To illustrate with a simplified example. You have agreed to purchase an online business for $300,000, based on an audited net profit averaging $10,000 per month. In real terms the monthly profit figure could be seasonal rather than regular, and this would be factored in to the agreement. But for simplicity here let’s assume a regular monthly net profit. It has been agreed that the upfront settlement payment will be $210,000. The remaining $90,000 will be settled on the basis that each month $15,000 will be paid, but entirely contingent on achieving the projected $10,000 net profit in that month. There are any number of possible intricacies, such as no payment being made in a ‘shortfall month’ or more commonly payment on a sliding scale reflecting the percentage of the projected profit actually attained. This entails a higher repayment in a higher performance month.
This may sound complex, particularly if we factor in that the total purchase amount in this scenario could be finalised earlier or later than the approximately 6-months timeframe envisaged for the Earn-out period in the situation described above. In a nifty variation on this approach, some Earn-out agreements fix the time frame itself rather than the instalment amounts, with the effect that if the business fails to perform fully to expectations the final price paid is somewhat lower than initially envisaged and conversely if it performs better then the buyer finally pays a little more in total than initially anticipated. Few buyers would be concerned about this as it is a win-win situation all-round.
Given the complexity of the Earn-out detail to be negotiated, why do it? The advantages for the buyer are immense. Firstly, the obvious one of delaying full payment and the interest costs of investing 100% from settlement day. But more important is securing the self-interest of the seller in actively ensuring that all goes to plan, the projections are achieved or exceeded, and there is a smoothing of any potential bumps created in the transition process while migrating service provider accounts and supplier and client relationships.
While a six-figure or higher business acquisition will always involve a legally binding agreement, at the end of the day if there has been a 100% purchase payment made at the time of transfer then it will be close to impossible in practice to achieve compensation for any shortfall in predicted performance or for any unanticipated hurdles in migrating accounts. Retaining a proportion of the final payout figure provides real leverage to engage the interest of the seller in ensuring the smoothest transition. Leverage beats lawyers hands down.
Finally, honest relationships are the key to success. If the seller won’t agree to an Earn-out provision find out why. There may be a compelling reason for the seller’s position. If so, then that loss of leverage at the very least justifies you offering a somewhat lower purchase amount to offset the downside of settling in full at the time of transfer.
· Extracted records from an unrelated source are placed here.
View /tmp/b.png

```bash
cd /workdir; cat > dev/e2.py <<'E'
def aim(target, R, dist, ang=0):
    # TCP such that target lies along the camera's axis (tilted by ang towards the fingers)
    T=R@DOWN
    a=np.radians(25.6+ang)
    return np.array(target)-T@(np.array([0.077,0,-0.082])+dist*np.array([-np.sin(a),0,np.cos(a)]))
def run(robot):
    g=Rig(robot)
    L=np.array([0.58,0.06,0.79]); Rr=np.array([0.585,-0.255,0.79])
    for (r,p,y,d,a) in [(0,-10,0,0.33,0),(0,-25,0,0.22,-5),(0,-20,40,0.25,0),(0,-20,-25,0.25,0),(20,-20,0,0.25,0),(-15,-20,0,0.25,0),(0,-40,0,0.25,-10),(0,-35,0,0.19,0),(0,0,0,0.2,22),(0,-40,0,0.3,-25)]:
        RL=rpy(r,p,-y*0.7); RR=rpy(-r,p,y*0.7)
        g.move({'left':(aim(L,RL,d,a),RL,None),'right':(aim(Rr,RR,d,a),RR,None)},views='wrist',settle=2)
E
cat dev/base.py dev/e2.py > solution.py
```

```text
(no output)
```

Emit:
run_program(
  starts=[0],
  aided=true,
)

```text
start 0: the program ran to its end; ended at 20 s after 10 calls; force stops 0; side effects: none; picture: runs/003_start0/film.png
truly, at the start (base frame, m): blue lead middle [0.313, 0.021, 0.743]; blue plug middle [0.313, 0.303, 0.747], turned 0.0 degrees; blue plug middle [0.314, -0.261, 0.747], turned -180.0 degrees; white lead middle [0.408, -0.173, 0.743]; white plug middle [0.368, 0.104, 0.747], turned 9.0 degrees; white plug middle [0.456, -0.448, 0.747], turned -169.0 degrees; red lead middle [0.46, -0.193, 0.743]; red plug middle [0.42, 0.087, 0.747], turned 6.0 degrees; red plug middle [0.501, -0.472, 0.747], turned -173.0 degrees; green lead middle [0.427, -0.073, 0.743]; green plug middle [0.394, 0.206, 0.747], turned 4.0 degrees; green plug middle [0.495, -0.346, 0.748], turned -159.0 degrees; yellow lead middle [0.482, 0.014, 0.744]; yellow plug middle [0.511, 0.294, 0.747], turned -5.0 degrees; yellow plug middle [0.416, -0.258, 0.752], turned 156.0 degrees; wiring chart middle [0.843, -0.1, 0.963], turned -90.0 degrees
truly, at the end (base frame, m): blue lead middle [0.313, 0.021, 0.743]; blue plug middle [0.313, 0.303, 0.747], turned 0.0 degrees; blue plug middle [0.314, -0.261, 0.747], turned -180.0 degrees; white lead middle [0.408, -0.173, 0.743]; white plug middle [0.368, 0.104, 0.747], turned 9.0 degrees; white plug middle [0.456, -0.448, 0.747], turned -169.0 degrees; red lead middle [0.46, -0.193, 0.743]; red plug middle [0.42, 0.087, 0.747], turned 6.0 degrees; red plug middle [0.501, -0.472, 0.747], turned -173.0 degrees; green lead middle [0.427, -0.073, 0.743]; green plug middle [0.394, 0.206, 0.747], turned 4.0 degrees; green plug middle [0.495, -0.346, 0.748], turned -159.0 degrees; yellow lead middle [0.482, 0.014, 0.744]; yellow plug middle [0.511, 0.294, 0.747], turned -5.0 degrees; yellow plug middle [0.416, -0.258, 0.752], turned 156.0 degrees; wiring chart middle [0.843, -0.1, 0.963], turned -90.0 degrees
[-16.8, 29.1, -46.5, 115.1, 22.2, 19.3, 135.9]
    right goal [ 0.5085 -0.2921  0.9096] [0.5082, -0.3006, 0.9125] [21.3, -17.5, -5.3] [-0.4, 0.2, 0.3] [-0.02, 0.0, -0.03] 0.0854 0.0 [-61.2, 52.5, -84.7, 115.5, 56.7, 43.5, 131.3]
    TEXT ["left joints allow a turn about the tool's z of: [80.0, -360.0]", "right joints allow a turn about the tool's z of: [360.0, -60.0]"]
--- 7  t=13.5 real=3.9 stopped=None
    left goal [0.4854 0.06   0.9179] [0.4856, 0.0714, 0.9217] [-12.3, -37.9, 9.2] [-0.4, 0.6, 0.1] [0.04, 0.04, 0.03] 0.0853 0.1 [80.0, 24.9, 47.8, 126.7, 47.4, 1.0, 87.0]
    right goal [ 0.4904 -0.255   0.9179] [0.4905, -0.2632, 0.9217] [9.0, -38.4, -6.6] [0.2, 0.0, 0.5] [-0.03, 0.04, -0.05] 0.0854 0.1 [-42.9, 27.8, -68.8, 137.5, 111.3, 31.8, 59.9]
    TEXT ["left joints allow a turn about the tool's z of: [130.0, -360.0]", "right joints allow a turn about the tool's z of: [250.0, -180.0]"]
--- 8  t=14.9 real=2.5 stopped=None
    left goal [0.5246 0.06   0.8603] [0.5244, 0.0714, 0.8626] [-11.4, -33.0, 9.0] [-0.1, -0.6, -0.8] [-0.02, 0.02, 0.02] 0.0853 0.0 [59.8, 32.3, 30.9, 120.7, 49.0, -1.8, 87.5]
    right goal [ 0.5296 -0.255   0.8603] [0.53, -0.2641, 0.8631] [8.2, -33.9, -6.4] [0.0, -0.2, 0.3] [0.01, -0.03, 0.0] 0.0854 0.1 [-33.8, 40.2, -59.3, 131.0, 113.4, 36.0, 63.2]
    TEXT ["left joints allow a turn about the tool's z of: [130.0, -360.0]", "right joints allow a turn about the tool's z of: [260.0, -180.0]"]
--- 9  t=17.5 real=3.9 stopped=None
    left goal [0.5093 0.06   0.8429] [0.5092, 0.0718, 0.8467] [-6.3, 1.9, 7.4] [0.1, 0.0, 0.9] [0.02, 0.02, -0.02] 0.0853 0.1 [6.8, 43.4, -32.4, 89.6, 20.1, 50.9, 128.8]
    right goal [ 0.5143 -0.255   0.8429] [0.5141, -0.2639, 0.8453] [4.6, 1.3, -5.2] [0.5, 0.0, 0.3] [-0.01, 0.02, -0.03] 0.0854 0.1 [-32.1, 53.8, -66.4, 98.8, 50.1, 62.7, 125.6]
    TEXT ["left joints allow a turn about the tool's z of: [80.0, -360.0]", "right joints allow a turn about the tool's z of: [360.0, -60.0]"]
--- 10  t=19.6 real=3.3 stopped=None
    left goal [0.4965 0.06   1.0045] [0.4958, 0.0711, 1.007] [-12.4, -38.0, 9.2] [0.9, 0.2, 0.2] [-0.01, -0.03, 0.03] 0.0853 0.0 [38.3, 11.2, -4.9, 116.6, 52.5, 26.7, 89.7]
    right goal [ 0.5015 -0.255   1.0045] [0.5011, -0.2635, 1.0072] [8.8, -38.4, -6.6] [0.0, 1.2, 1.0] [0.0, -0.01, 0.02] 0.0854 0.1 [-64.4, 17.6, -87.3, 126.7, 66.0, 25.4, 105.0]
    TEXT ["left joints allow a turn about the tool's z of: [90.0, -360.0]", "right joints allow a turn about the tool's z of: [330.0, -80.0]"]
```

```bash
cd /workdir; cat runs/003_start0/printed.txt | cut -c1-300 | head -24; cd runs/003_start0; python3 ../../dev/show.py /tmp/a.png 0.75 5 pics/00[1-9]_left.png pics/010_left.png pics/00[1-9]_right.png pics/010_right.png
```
Negotiation needn’t be stressful. It’s a matter of understanding the seller, while remaining crystal clear about your own needs as a potential buyer.
Everyone wants a good deal.
When it comes to a website, what is a good deal? How do you decide how much you are willing to pay, good deal or not?
We’ll start by looking at “multiples”, the unit of measure that is most often used to express the value of a website.
When a website that makes $10,000 in net profit per year, sells for $20,000, we say it sold for a 2x multiple. The selling price was two times the annual net income.
Every website is unique. The “multiple” concept gives us a way to compare the value of sites that may have nothing in common except the generation of income.
Centurica publishes historical “multiple” data in its “Website Buyers Report”. The table below shows multiples by asking price in 2016. Note: the 2016 data has not yet been officially released.
The pattern is that websites generating more net income, generally sell for higher multiples.
Why do smaller web business sell for lower multiples?
In short – they are riskier. Sites with less net income are typically younger. They haven’t proven that they can grow over a sustained period of time.
There is also a correlation between the business model of a website and the average multiple it sells for.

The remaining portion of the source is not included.